Need proof of Rwanda's transformation? Go to the villages

Ask any Rwandan the word that has the most value for them, and the response will almost definitely be ‘agaciro’. The word means so many things at the same time. It is a state of being, a mindset, source of motivation, basis of identity, and embodiment of the national spirit.

Ask any Rwandan the word that has the most value for them, and the response will almost definitely be ‘agaciro’. The word means so many things at the same time. It is a state of being, a mindset, source of motivation, basis of identity, and embodiment of the national spirit.

It carries the very essence of renewal. Small wonder then that agaciro has become the unofficial national motto.
Ask for the next most recognisable word used by leaders at all levels, and you are likely to get ‘transformation’.

This, like agaciro, has several levels of significance. Transformation, as used by Rwandans, carries a sense of aspiration. It is also an end and a means to that end.

This week, the word transformation was in the air. At the launch of the 2013/14 Integrated Household Living Conditions Survey (EICV by its French acronym), it was in evidence, certainly in figures.

We were told that the economy continued to grow at a steady 8%. Since 2001, GDP per capita has tripled, from US$211 to US$718. Agriculture, especially food crops, grew particularly fast, although poor nutrition persists.

Businesses and jobs also increased, especially in rural areas.

The result of this growth was a reduction in poverty and inequality. In less than ten years (2005/6 –2013/14) general poverty reduced from 56.7% to 39.1%, while extreme poverty fell from 35.8% to 16.3%. Again, the improvement was more remarkable in rural areas.

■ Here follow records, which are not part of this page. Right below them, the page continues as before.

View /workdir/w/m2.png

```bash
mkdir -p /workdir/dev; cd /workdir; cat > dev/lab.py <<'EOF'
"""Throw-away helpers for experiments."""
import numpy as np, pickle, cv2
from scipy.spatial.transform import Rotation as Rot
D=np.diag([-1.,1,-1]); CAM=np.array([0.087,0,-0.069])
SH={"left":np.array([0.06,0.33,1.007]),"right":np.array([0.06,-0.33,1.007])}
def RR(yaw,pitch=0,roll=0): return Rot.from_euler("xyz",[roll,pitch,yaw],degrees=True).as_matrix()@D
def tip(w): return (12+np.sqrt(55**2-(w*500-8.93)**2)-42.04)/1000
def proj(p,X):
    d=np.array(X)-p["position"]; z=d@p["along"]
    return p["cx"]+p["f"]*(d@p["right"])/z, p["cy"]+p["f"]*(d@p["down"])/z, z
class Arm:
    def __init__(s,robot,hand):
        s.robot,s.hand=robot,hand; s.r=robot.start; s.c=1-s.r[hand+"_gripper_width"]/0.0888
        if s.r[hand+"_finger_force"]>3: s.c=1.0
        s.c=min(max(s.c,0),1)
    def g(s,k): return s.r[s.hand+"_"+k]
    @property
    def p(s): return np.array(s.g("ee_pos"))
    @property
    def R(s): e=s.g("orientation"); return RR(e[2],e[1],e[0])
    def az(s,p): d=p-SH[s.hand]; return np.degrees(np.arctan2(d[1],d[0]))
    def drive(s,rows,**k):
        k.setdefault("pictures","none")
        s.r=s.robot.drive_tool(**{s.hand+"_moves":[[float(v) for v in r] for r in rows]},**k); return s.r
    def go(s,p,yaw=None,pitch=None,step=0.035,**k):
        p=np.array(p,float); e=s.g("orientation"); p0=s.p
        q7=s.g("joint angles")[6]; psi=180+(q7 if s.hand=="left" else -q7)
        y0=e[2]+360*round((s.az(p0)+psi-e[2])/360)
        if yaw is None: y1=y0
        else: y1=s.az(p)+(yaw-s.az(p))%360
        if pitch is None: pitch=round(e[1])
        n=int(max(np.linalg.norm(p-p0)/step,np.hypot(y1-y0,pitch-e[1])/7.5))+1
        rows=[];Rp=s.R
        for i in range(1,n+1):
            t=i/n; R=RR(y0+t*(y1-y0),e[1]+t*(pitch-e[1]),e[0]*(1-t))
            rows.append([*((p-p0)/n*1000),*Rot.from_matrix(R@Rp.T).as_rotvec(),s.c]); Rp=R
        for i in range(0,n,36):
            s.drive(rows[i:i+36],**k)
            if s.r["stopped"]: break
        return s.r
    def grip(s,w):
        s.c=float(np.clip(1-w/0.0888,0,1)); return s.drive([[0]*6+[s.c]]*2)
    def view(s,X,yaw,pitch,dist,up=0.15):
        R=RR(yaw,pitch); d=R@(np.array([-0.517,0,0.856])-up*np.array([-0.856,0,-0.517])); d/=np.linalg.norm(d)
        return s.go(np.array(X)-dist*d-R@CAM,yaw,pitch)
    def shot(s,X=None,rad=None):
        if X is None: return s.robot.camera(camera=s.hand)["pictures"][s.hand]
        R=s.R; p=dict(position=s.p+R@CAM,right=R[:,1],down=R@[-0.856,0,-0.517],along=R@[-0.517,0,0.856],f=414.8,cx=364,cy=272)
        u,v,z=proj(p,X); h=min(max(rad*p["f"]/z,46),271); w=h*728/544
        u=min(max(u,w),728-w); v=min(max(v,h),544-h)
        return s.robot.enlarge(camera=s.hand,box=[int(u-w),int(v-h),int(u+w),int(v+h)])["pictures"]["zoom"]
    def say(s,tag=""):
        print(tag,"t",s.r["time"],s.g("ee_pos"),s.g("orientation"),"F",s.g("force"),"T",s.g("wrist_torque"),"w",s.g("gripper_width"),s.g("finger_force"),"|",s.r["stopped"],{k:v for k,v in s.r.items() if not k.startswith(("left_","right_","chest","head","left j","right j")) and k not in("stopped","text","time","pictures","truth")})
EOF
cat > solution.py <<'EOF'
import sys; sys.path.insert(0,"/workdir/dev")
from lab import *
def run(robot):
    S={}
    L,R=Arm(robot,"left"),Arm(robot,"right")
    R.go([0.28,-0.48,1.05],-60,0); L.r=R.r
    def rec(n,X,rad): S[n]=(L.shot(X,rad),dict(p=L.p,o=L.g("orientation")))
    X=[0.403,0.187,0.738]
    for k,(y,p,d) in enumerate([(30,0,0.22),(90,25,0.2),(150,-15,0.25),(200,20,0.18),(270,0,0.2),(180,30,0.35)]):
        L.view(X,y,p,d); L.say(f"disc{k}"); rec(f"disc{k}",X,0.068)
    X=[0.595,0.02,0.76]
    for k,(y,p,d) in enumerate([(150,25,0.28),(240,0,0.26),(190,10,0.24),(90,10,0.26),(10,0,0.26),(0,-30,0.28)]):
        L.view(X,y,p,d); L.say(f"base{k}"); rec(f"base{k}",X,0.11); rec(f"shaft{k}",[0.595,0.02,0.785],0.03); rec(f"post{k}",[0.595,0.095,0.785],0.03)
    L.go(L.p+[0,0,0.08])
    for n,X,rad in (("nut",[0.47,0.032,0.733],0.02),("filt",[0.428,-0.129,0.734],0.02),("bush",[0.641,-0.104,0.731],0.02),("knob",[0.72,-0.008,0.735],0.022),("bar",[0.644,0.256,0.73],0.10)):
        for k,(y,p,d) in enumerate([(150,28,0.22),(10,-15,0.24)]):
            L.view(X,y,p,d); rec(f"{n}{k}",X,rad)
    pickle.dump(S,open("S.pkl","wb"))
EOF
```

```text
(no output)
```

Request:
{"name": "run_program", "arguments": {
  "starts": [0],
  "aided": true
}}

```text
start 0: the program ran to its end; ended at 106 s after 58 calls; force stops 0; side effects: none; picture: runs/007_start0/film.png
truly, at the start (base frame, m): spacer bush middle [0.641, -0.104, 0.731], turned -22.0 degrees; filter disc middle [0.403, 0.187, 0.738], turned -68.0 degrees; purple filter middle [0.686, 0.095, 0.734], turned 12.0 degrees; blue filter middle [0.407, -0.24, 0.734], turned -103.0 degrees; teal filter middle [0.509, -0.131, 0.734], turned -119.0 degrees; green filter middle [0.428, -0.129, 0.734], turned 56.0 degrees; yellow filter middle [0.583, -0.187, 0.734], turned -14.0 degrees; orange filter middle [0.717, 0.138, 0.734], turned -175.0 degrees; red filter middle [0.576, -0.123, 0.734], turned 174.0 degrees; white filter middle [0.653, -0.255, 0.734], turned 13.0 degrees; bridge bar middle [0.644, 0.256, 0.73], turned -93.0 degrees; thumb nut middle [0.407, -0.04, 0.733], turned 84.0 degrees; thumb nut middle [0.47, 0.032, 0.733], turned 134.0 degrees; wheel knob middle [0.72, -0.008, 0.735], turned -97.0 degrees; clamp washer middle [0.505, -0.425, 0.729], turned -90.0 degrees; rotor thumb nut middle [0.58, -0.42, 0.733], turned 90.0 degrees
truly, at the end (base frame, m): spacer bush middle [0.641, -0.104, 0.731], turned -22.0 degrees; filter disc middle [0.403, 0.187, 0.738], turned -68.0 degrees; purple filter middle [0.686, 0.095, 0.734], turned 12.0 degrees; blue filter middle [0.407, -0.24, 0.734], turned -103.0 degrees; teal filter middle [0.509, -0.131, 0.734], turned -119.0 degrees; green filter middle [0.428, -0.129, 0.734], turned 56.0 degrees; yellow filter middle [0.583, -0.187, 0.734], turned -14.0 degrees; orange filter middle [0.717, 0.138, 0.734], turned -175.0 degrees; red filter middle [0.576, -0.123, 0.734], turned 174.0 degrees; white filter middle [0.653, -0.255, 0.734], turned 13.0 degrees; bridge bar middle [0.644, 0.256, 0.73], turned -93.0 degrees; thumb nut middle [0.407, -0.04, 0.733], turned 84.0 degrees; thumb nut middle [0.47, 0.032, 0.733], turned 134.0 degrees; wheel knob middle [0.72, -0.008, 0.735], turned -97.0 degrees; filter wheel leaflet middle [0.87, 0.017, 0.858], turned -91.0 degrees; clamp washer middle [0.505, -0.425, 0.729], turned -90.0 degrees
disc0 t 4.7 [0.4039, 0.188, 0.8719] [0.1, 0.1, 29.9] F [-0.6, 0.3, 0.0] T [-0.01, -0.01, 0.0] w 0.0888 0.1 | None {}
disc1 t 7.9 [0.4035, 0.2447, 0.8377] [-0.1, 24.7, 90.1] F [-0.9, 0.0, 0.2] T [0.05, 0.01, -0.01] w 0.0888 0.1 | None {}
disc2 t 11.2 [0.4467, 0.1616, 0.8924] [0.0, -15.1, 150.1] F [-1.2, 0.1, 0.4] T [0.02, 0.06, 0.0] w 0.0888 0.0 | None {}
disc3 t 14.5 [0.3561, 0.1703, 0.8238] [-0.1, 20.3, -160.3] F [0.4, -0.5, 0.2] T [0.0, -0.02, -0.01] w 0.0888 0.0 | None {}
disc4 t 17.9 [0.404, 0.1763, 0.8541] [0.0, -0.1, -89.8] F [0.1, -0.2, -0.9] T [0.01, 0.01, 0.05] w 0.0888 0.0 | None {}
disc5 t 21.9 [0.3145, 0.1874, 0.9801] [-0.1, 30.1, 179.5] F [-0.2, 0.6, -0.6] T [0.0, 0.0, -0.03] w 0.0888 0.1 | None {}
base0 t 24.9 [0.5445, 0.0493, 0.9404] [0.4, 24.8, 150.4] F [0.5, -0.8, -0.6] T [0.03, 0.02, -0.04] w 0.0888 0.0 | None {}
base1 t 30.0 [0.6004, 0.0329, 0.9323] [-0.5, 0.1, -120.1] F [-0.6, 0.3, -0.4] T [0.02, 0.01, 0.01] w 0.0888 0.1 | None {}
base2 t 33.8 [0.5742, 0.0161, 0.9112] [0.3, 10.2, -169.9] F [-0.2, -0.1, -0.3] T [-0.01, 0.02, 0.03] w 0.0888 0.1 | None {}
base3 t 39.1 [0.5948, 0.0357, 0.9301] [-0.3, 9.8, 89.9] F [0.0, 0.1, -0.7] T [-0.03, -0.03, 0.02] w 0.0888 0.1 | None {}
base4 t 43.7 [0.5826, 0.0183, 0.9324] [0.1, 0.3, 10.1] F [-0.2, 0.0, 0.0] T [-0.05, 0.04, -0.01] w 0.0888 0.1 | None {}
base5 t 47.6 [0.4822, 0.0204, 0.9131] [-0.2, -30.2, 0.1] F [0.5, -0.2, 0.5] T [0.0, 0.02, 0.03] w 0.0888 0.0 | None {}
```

This is the measure of transformation we are used to – percentage increase of this or that, reduction by a certain factor in the other, improved ranking in this or that survey, and so on. The evidence is carried in various reports, rankings, indices and other statistics by experts.

These are what have earned us plaudits but also condemnation, both for doing right. In one sense, outsiders notice (sometimes grudgingly) that there are real efforts to change people’s lives, and a strong desire to do just that.

For instance, Grant Shapps, the British Minister for Foreign and Commonwealth Affairs who visited last week, said of Rwandans: “I was struck by their level of ambition and desire to push towards the future as quickly as possible.”

In another, we get condemned for doing right because that is not expected. A hint of this can be detected in the minister’s remarks as well.

Less seen, however, certainly by the experts, is the actual physical proof of this transformation in people’s lives in the villages and towns across the country. Behind the statistics and rankings, there are faces of real people, working hard to see that these changes take place. They are both the cause and the result of what the figures say.

Testimonies abound of individuals who have changed their status in a very remarkable way, and of how far we have come collectively as a nation. Indeed President Kagame noted at the launch of EICV report: “Today’s survey results confirm what we see around us and the stories we hear directly from Rwandans of all walks of life in visits around the country. You hear messages mainly of hope not desperation.”

The stories may be of a person who started off with no more than 10,000 francs and is now worth several million, a street vendor who has turned into a wholesale trader, a landless person who is now a large scale farmer, or a barefoot labourer who has become a transporter with a fleet of lorries.

The individuals you see match the stories. Their faces are brighter. There is a visible spring in their step. The voice is more confident and there is a readiness to say what they think and feel.

And so, for instance, a resident of a rural village in Nyanza can have the self-belief to ask the President of the Republic to satisfy his curiosity and confirm whether he will accept the people’s request and continue to lead the country.

These are things that cannot be learned or coached. They are the expression of transformed lives. They are the product of good politics and a secure, stable and predictable environment.

Sceptics and those who have made it a habit to deny Rwanda’s progress have always dismissed the progress reported in various surveys as only taking place in Kigali while the countryside continues to reel under the weight of untold poverty. Well, it now turns out Rwanda’s rural villages are changing faster.

Poverty is reducing faster there. More jobs are being created in rural areas faster. This is what the EICV statistics show. Transformation is happening, and as President Kagame said at the launch: “Good figures, like good people, don’t lie.”

One may add: the proof of good policies is in the quality of life of citizens. Want to check this out? Go to Rwanda’s villages.